God's Perfect Plan. About midnight, I'm feeding another infant when I notice a nurse scrubbing in and slipping on a protective gown. Not recognizing her, I ask what she wants. No outside personnel are allowed in the nursery without permission or notice—a security regulation to keep infection rates down and protect infants from abduction.

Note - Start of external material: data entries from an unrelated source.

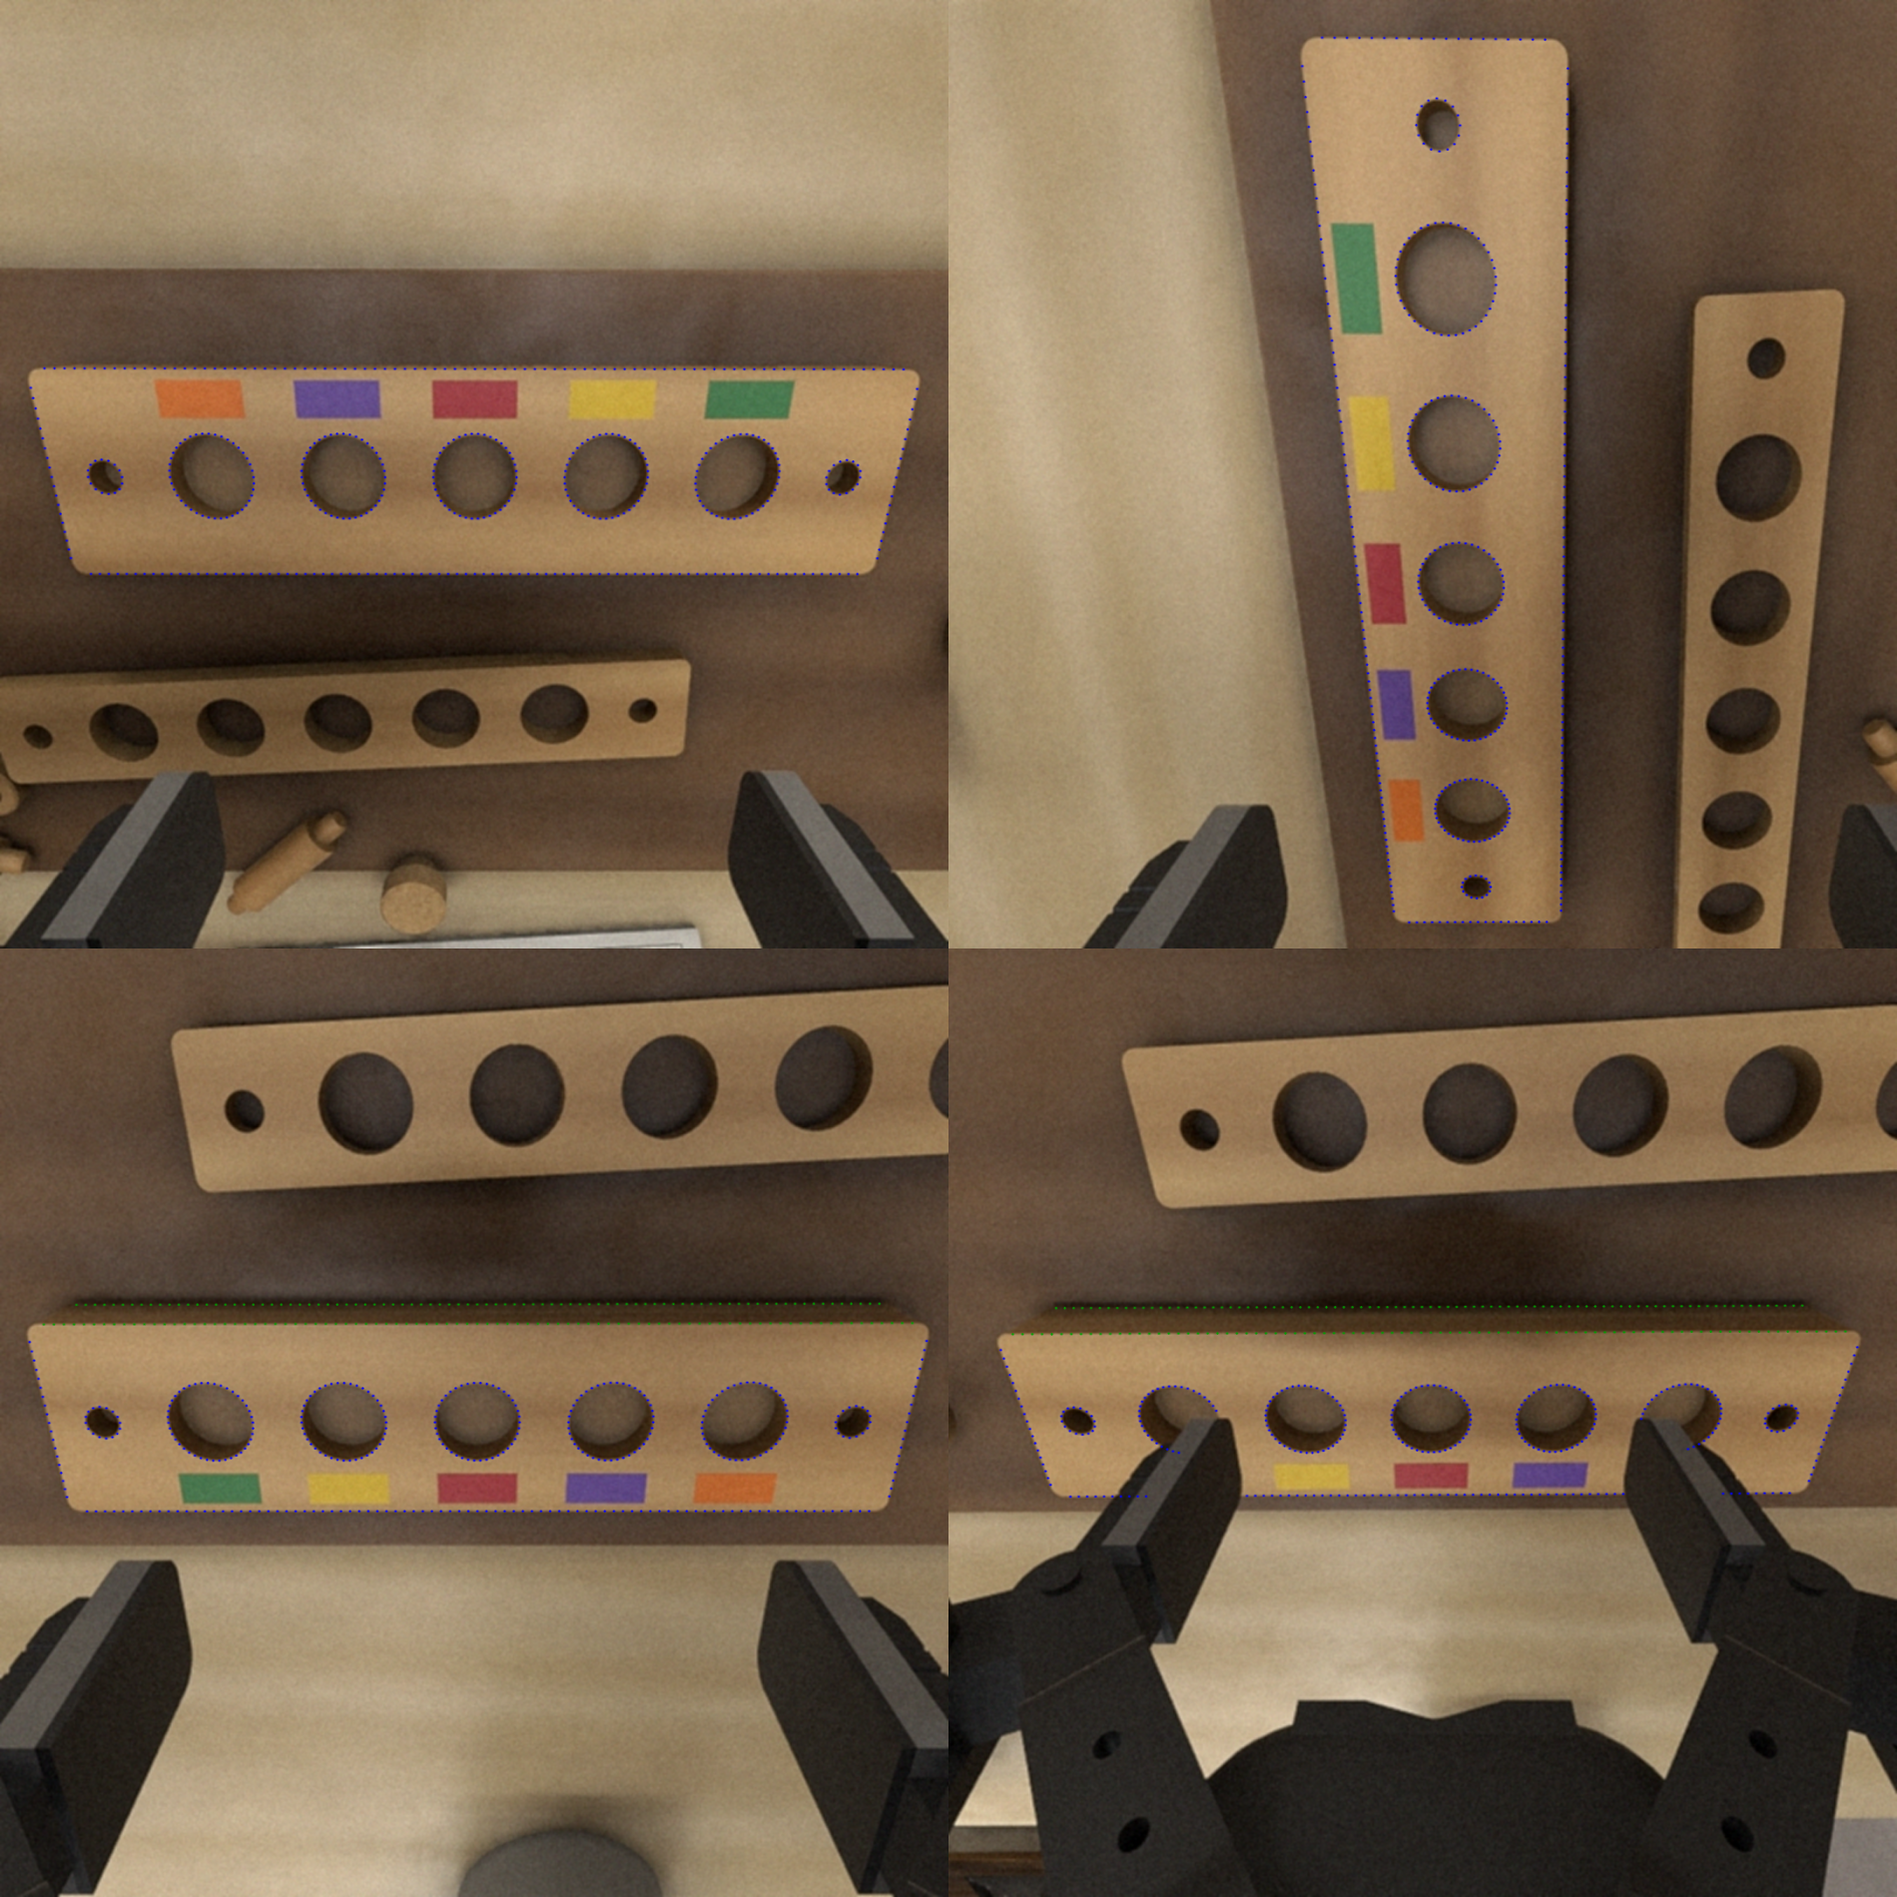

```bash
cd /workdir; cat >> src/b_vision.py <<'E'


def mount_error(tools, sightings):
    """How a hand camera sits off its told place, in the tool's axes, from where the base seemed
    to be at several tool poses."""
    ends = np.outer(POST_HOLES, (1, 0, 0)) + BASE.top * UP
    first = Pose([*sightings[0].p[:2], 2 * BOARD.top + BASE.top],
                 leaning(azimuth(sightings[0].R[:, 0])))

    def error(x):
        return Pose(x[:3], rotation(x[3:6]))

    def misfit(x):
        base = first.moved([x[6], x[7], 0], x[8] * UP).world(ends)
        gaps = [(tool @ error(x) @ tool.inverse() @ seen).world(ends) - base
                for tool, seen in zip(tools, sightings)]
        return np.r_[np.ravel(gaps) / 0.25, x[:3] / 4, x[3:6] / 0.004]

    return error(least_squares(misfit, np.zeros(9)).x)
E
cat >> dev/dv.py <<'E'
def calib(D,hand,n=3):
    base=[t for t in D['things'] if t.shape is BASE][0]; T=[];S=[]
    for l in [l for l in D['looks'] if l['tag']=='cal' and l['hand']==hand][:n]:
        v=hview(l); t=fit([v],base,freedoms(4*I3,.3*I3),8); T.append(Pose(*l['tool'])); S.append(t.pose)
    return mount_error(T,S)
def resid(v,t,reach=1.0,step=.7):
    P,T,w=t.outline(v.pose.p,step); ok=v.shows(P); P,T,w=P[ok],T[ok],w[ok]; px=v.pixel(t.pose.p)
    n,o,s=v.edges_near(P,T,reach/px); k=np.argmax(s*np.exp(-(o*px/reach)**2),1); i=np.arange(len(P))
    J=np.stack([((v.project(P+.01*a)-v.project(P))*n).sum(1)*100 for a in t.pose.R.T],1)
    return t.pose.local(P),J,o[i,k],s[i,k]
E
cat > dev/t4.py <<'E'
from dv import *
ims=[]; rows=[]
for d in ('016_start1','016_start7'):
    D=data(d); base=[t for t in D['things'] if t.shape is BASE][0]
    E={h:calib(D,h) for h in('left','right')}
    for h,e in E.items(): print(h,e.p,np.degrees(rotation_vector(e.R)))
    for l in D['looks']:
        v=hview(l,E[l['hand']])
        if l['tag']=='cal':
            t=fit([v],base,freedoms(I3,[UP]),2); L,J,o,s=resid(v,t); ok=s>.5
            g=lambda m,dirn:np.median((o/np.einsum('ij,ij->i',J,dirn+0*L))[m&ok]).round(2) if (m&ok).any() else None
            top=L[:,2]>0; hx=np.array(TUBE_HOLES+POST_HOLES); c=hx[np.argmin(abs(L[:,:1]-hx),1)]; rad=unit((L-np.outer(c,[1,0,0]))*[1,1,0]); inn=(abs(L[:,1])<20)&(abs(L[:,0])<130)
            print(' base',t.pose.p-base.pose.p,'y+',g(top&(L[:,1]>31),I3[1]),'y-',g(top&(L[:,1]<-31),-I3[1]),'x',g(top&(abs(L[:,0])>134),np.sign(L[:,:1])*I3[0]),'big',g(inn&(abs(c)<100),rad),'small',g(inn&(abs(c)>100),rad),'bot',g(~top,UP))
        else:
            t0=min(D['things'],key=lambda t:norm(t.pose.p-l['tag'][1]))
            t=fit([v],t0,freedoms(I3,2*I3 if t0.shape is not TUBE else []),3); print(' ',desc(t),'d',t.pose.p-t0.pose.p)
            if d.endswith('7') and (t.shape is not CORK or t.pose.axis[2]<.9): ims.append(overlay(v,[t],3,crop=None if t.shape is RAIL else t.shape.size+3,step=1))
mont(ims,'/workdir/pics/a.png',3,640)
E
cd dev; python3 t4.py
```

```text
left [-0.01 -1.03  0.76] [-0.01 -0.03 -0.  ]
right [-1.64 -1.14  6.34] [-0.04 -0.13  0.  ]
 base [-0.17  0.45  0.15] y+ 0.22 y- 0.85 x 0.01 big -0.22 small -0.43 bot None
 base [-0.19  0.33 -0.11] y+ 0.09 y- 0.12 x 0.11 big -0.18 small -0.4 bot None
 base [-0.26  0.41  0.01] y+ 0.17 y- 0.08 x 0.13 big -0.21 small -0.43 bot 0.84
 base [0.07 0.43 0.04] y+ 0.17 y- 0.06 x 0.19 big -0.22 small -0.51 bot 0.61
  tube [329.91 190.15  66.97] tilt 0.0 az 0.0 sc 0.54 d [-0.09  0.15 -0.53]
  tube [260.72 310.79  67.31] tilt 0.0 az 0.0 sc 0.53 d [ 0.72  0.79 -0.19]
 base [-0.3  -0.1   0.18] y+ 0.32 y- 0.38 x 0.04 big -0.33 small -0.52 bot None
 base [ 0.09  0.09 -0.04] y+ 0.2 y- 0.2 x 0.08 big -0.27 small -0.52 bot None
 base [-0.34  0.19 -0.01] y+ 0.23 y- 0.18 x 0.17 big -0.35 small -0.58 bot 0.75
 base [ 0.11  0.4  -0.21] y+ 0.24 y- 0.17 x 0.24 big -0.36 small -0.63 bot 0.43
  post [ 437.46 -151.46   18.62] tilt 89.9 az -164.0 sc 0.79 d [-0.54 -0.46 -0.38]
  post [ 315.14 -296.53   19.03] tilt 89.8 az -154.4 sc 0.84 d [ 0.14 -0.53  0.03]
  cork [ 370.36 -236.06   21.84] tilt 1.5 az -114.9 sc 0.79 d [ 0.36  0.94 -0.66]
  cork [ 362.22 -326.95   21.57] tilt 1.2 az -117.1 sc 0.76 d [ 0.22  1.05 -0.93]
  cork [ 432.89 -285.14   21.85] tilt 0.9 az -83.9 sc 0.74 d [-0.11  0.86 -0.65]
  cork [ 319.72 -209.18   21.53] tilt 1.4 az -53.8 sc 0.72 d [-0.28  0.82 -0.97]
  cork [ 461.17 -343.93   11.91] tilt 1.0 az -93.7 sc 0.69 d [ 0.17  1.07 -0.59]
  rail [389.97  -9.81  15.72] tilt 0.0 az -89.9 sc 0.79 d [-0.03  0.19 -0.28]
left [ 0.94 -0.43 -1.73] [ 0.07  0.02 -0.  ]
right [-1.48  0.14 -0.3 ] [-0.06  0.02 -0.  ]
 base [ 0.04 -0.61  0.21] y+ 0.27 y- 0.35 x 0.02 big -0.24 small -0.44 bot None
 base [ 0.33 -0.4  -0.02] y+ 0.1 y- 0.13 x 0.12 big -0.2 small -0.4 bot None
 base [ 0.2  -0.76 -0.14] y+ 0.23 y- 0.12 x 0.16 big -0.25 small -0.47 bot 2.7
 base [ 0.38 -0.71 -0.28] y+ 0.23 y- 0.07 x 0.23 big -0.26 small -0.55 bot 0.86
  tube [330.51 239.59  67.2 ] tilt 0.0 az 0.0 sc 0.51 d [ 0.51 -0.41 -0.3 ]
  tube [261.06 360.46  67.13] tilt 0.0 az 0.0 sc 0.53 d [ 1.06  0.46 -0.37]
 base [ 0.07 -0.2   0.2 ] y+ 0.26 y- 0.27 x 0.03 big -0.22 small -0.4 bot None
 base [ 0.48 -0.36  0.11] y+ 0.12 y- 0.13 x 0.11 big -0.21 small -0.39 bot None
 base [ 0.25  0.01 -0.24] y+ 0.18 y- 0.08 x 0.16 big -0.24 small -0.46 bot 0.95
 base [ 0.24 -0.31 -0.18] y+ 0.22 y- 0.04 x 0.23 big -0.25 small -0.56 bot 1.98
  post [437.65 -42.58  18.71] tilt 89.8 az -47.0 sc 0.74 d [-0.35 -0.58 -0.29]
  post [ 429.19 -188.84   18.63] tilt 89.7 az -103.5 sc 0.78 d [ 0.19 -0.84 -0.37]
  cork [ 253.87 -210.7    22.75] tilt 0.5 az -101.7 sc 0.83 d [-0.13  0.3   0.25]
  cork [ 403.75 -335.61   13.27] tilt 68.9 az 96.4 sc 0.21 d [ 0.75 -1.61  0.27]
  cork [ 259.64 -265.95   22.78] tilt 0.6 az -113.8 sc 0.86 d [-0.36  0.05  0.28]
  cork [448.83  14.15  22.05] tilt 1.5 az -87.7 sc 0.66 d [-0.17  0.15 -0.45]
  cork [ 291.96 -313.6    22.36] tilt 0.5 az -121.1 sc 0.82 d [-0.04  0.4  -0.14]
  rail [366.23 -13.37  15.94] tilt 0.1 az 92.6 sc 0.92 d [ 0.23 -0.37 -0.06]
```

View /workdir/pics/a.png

"I'm looking for—oh, there he is!" she says, walking straight over to Scotty's crib. She picks him up, kisses him on the forehead, and cradles him in her arms. "Here's my boy. I've been waiting so long for you!" She settles into a rocking chair and holds Scotty tight. "I'm sorry," I begin, "but I haven't been given notice of your coming. I'll have to call security."
"Please don't," she says. Looking up at me, she smiles a crooked smile. Immediately I see the telltale marks of restorative surgery for cleft lip. Something about her voice suggests cleft palate repair as well.
"You see," she explains, "I once had a dream that I would have a blond son with beautiful blue eyes and clefts, but my girl and boy were born normal."
"After I heard about Scotty yesterday, I went home and had the same dream again. Then I talked to my husband, and he agreed for me to visit. Now that I hold him, I know—we're going to adopt Scotty."
"Is he able to suck from a bottle?" she asks. I shake my head. Scotty is being fed through a thin, flexible tube that allows formula to drain into his stomach by gravity. It's called gavage feeding.
"That's okay," the nurse says. "My family knows how to gavage. My mom did that for me for months. Your grandma, Scotty. Just wait until she sees you!"
I watch this perfect mother kiss her perfect baby and place him back in the crib. "I’ll be back at the end of my shift, and I'll get my husband and lawyer in here. I'm so excited! Molly and Paul will be thrilled to have a baby brother."
She pulls off her protective gown and heads to the nursery door. "God sent Scotty to me," she says with a beaming smile. "Yes," I say softly in agreement. "And he sent you for Scotty."
Diana Amadeo lives on the East Coast of the U.S.A. Another version of this article appeared in The Annals of St. Anne de Beaupré.